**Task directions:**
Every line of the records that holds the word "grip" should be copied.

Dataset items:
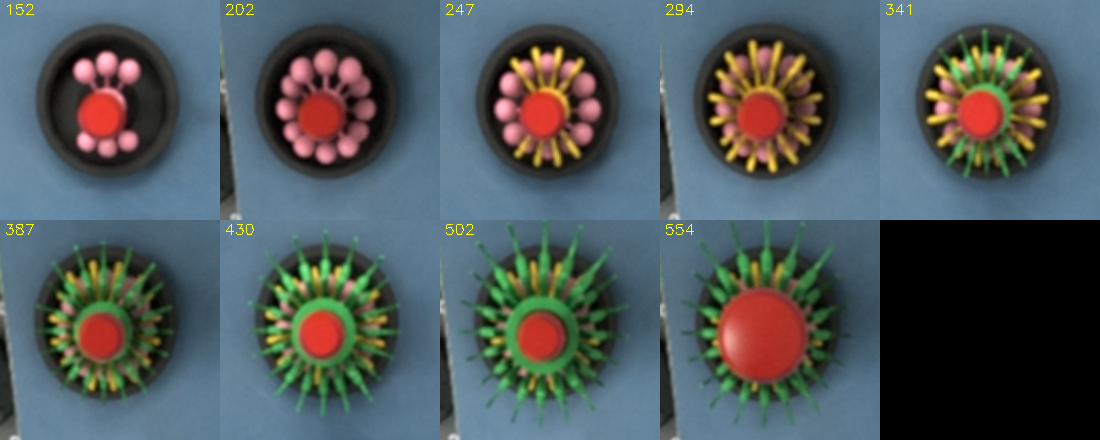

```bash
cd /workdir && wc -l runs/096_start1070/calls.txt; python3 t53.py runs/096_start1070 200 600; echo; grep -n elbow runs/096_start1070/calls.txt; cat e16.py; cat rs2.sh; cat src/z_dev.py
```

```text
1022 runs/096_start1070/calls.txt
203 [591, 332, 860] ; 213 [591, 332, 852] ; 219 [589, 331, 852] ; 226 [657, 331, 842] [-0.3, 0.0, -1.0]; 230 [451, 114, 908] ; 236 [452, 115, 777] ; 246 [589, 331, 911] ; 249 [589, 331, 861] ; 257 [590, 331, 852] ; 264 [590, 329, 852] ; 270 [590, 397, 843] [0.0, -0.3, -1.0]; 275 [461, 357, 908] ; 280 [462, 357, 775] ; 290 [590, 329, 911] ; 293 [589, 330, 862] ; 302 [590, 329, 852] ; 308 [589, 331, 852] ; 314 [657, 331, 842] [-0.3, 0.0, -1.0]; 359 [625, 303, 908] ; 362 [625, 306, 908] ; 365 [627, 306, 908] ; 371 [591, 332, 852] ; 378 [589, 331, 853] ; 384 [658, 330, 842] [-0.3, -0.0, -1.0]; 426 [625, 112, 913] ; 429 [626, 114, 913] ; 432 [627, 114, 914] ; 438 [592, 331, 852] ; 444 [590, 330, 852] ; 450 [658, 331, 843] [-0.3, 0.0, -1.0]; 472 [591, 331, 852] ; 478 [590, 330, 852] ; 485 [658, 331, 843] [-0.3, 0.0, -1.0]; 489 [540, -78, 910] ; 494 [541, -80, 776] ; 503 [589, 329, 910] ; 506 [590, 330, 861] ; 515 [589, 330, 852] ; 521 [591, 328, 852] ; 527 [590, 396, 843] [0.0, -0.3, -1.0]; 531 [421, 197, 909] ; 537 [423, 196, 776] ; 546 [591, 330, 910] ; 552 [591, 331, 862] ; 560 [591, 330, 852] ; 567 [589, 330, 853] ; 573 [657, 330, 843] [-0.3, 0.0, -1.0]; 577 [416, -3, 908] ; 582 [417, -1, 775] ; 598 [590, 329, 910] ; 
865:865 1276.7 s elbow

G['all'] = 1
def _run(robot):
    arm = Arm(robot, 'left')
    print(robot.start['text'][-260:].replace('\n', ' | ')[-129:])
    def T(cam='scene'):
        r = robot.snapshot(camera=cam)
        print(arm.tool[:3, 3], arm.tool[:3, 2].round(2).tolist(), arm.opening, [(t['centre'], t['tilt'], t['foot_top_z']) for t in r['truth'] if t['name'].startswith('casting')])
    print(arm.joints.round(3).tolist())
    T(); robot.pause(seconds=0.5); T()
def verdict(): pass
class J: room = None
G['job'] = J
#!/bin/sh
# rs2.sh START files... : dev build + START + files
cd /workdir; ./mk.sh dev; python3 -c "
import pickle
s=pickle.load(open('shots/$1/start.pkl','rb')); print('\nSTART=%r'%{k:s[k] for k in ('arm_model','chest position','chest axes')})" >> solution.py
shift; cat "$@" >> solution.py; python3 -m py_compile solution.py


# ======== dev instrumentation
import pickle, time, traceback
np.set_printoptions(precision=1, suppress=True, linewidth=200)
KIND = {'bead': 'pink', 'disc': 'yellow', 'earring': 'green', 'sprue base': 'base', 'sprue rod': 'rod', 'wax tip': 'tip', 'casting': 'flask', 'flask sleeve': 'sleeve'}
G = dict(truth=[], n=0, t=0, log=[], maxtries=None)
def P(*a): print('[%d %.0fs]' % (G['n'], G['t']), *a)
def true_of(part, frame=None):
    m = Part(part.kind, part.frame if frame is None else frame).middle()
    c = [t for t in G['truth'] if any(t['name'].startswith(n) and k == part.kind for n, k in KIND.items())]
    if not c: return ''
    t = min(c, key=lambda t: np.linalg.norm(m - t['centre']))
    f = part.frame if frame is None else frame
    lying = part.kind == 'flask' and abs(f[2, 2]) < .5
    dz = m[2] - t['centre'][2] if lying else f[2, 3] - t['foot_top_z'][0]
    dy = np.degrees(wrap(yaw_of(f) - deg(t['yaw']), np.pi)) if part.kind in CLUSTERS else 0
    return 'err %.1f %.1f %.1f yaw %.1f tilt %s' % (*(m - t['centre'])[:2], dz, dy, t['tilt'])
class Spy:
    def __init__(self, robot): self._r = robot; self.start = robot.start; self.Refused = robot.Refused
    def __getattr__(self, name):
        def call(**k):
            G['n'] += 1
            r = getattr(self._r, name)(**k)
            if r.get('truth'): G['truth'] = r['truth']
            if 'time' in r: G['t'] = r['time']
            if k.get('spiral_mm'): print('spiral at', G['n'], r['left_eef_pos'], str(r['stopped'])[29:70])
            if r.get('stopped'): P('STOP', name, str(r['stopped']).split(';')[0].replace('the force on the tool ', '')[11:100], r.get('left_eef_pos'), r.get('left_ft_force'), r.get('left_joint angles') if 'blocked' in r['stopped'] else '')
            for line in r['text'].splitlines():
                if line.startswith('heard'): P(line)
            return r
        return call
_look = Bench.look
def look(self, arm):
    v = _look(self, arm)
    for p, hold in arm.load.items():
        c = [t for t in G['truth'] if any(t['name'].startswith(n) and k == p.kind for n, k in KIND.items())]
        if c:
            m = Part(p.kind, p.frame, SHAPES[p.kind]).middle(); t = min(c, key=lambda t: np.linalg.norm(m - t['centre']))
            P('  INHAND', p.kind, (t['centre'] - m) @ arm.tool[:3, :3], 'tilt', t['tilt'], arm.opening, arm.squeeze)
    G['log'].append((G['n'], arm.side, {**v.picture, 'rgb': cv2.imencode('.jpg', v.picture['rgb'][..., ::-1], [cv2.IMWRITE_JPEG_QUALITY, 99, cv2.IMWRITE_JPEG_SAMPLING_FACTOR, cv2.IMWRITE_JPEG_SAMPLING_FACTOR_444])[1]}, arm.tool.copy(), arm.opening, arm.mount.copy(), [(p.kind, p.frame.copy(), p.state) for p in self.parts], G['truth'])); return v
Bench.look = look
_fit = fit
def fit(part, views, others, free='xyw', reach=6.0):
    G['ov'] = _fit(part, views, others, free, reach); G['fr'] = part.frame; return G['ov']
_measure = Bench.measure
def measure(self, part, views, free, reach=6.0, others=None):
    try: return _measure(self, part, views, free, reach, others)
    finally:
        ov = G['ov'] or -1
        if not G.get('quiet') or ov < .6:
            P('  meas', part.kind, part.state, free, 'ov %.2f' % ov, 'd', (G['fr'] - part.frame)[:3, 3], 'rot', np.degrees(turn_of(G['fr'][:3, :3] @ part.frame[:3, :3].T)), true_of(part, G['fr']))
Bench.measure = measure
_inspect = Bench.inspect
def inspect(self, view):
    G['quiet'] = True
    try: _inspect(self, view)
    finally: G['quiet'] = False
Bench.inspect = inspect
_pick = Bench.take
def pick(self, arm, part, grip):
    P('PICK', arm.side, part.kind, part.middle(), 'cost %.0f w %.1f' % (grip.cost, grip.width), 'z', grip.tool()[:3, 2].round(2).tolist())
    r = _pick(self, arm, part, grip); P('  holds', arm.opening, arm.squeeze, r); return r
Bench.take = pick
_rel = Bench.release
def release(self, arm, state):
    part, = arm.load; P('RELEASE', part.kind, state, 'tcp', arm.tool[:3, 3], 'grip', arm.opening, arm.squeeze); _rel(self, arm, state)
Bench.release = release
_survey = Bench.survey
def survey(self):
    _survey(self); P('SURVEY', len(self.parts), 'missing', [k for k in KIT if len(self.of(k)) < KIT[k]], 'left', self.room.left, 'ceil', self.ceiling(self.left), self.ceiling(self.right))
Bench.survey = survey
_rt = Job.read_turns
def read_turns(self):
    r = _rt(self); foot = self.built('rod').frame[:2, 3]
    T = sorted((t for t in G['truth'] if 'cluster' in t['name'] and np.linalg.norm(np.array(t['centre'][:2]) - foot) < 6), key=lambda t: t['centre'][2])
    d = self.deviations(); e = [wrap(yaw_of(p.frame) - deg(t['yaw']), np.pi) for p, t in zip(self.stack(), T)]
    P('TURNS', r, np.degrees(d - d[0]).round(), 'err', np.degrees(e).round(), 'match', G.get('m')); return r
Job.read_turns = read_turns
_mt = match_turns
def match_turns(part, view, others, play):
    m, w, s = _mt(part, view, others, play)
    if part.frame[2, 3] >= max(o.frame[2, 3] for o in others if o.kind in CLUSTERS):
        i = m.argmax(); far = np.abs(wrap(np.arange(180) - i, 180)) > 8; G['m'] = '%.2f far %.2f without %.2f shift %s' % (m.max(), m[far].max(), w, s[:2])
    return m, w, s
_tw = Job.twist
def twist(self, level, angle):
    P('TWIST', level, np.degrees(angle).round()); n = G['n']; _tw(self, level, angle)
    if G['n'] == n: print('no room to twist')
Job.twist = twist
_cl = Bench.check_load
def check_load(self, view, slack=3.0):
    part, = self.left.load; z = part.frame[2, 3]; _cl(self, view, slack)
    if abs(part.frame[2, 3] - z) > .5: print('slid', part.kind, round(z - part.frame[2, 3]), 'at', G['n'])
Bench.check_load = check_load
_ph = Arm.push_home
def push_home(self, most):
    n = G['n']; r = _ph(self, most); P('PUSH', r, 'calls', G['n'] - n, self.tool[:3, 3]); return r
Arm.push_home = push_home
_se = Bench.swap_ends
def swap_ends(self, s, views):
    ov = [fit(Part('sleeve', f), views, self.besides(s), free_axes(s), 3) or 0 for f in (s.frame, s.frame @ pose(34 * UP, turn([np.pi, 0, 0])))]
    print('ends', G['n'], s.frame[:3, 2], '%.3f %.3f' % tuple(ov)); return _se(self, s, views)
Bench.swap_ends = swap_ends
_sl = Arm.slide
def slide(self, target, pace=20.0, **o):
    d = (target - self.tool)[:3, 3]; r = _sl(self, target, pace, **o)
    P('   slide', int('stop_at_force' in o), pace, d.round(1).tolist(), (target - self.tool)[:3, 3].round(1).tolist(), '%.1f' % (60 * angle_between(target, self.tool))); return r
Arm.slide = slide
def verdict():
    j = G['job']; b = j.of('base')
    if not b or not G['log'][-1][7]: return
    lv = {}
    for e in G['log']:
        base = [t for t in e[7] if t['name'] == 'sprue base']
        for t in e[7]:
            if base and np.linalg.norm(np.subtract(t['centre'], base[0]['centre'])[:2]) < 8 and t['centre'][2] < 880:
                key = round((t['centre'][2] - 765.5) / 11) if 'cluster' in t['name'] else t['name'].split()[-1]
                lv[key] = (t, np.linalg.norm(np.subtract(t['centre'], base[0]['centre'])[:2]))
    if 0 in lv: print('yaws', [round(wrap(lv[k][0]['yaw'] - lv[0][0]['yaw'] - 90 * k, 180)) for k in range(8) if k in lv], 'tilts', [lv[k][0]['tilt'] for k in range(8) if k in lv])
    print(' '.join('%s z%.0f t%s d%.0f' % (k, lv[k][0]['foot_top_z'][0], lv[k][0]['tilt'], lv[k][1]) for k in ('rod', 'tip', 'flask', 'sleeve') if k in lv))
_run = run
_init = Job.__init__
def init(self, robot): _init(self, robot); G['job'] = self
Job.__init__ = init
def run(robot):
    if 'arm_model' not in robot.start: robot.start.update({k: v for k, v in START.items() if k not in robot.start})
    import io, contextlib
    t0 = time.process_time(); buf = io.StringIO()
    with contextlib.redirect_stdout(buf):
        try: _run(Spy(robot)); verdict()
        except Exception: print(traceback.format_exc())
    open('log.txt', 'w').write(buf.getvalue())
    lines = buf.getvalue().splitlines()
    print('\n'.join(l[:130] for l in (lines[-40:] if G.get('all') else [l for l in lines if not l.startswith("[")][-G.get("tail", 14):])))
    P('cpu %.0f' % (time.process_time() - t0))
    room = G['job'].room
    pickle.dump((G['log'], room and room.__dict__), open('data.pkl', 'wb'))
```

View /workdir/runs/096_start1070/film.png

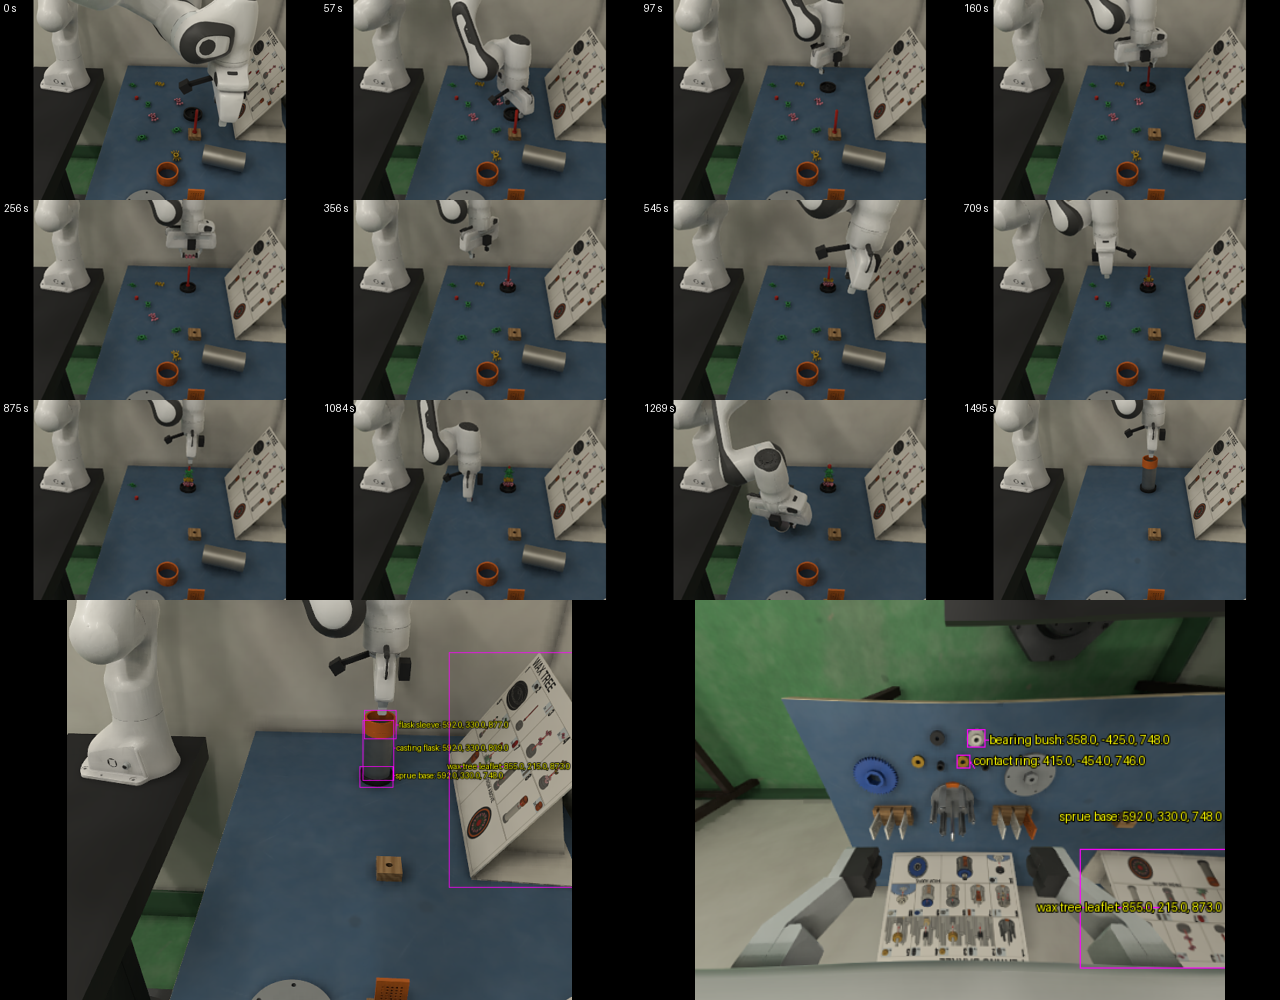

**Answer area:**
def pick(self, arm, part, grip):
    P('PICK', arm.side, part.kind, part.middle(), 'cost %.0f w %.1f' % (grip.cost, grip.width), 'z', grip.tool()[:3, 2].round(2).tolist())
    r = _pick(self, arm, part, grip); P('  holds', arm.opening, arm.squeeze, r); return r
    part, = arm.load; P('RELEASE', part.kind, state, 'tcp', arm.tool[:3, 3], 'grip', arm.opening, arm.squeeze); _rel(self, arm, state)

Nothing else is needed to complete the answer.